August 26, 2003

Infamy revisited

Today, 25 years and 3 months after I moved here, I finally went out to the Arizona Memorial. The official photos are here; I only took a couple, which I'll post later (or I won't...they may be junk, after all). You enter the visitors center and take a ticket; that gets you into a movie theater which shows a half-hour documentary film of what led up to the attack, and some astonishing newsreel footage from both American and Japanese sources. Once the film ends, you file out onto a landing, where you climb aboard a boat (capacity about 60) which takes you on a short trip from the shore out to the Memorial itself. It's a very somber place. There is a wall at one end, in a space called the Shrine Room, which has carved into it the names of all 1,177 crewmen who died on or shortly after December 7, 1941. Looking at it, I was strongly reminded of the Vietnam Veterans Memorial wall in Washington. Each has the same stark simplicity: a list of names of the dead, carved in stone (white here, black in DC). There's a difference, though: the Arizona names don't elicit the sense of futility that the Vietnam names do, at least for me.

I'm glad I went.

Posted by Linkmeister at August 26, 2003 09:14 PM
Comments

Someday I would like to see the Arizona Memorial. That would mean getting to Hawaii, of course...

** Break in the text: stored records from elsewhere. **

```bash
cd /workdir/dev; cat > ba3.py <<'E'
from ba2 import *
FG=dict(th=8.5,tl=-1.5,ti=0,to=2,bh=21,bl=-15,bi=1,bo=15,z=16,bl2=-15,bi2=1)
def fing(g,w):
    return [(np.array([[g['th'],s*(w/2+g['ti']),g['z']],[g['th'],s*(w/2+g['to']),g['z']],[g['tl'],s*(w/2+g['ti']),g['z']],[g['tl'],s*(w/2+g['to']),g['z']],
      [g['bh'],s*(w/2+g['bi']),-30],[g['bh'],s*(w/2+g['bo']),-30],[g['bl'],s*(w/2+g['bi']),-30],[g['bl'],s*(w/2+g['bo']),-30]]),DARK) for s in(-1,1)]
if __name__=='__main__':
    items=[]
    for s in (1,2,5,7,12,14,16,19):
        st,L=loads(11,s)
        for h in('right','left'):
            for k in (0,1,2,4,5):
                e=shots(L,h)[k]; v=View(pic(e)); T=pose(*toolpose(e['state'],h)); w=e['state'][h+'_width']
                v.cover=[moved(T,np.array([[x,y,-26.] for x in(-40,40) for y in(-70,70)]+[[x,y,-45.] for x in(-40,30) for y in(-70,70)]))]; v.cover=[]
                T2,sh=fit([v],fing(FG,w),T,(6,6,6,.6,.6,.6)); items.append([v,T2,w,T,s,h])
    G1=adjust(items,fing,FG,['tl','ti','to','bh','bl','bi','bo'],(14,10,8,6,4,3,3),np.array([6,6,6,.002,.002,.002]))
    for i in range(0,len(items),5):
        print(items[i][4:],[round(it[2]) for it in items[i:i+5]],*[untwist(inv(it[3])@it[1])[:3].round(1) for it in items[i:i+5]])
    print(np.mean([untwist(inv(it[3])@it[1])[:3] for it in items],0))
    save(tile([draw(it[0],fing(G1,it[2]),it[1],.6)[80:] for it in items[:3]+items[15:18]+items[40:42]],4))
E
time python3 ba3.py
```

I have visited the Vietnam memorial. I can't even begin to describe the powerful emotions that swept over me as I gazed at name after name after name after name after... Totally unexpected reaction. You're correct about the feeling of futility. Or maybe an extreme sense of hopelessness in the endeavor. I felt such an incredibly deep sadness for all of those lives lost. For nothing.